Chude a également contesté la manière dont Traoré est monté à la présidence.
« Les coups d'État peuvent être très délicats et dangereux, surtout lorsque vous essayez de renverser un gouvernement militaire. On dit qu'il a travaillé en étroite collaboration avec Damiba, son prédécesseur. Certains le regarderaient et qualifieraient ses actions de trahison », a déclaré Chude.
Le commentateur des affaires publiques ajoute que la motivation de Traoré pour évincer Damiba reste floue.
"Nous n'avons pas une connaissance précise de ce qui le motive. Il pourrait être motivé par des intérêts égoïstes. Il pourrait également être motivé par un intérêt national authentique et patriotique », a déclaré Chude.
Retour triomphal
Après son voyage en Russie en juillet, le capitaine Ibrahim Traoré a reçu un accueil grandiose par des milliers de Burkinabés dans les rues de la capitale, Ouagadougou.

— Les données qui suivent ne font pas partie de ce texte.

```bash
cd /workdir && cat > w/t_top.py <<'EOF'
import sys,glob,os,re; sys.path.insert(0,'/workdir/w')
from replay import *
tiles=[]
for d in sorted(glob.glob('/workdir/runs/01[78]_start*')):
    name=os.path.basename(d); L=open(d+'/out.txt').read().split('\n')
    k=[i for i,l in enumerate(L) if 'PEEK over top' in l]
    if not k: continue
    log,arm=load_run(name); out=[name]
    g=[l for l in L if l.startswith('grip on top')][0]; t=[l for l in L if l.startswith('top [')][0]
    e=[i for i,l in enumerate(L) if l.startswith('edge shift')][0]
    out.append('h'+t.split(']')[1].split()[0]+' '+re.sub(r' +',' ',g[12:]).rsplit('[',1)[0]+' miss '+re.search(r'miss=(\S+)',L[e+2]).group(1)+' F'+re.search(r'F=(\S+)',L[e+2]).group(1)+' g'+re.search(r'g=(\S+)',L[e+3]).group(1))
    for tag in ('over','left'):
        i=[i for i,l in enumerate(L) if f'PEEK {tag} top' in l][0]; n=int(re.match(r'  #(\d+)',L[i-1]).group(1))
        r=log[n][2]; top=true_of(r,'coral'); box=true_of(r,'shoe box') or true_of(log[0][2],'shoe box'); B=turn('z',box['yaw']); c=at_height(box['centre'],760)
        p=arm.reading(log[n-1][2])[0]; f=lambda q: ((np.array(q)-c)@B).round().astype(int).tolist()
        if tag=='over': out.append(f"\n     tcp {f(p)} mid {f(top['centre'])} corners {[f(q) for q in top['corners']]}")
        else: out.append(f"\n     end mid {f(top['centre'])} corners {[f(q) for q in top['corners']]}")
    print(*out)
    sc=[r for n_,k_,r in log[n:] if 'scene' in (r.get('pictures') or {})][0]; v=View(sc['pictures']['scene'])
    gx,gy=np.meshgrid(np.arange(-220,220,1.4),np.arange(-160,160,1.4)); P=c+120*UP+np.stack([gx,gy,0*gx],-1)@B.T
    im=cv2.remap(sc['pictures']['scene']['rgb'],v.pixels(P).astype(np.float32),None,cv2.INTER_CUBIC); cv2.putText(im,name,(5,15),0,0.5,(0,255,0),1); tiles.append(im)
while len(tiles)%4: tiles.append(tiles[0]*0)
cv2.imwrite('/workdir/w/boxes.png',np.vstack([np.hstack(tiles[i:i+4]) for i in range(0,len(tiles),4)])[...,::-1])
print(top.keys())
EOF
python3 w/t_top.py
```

Son parcours professionnel est significatif: Traoré a étudié dans une académie militaire locale et a ensuite rejoint l'armée en 2009, à l'âge de 21 ans. Il a acquis des compétences d'artillerie au Maroc.
Traoré s'est lancé dans une carrière militaire après avoir terminé ses études secondaires dans la ville de Bobo-Dioulasso, au sud-ouest du Burkina Faso. Les rapports indiquent qu'il est une "personne timide et réservée", mais "très intelligente".
Avant de retirer Damiba de ses fonctions, il était à la tête d'un régiment d'artillerie au Burkina Faso.
Immédiatement après le coup d'État de septembre 2022, Traoré s'est déclaré nouveau chef du Mouvement patriotique pour la conservation et la restauration, et cinq jours plus tard - le 6 octobre - il a annoncé qu'il était le nouveau président de transition du Burkina Faso.
Il a promis de rendre le pouvoir aux autorités civiles du Burkina Faso d'ici juillet 2024.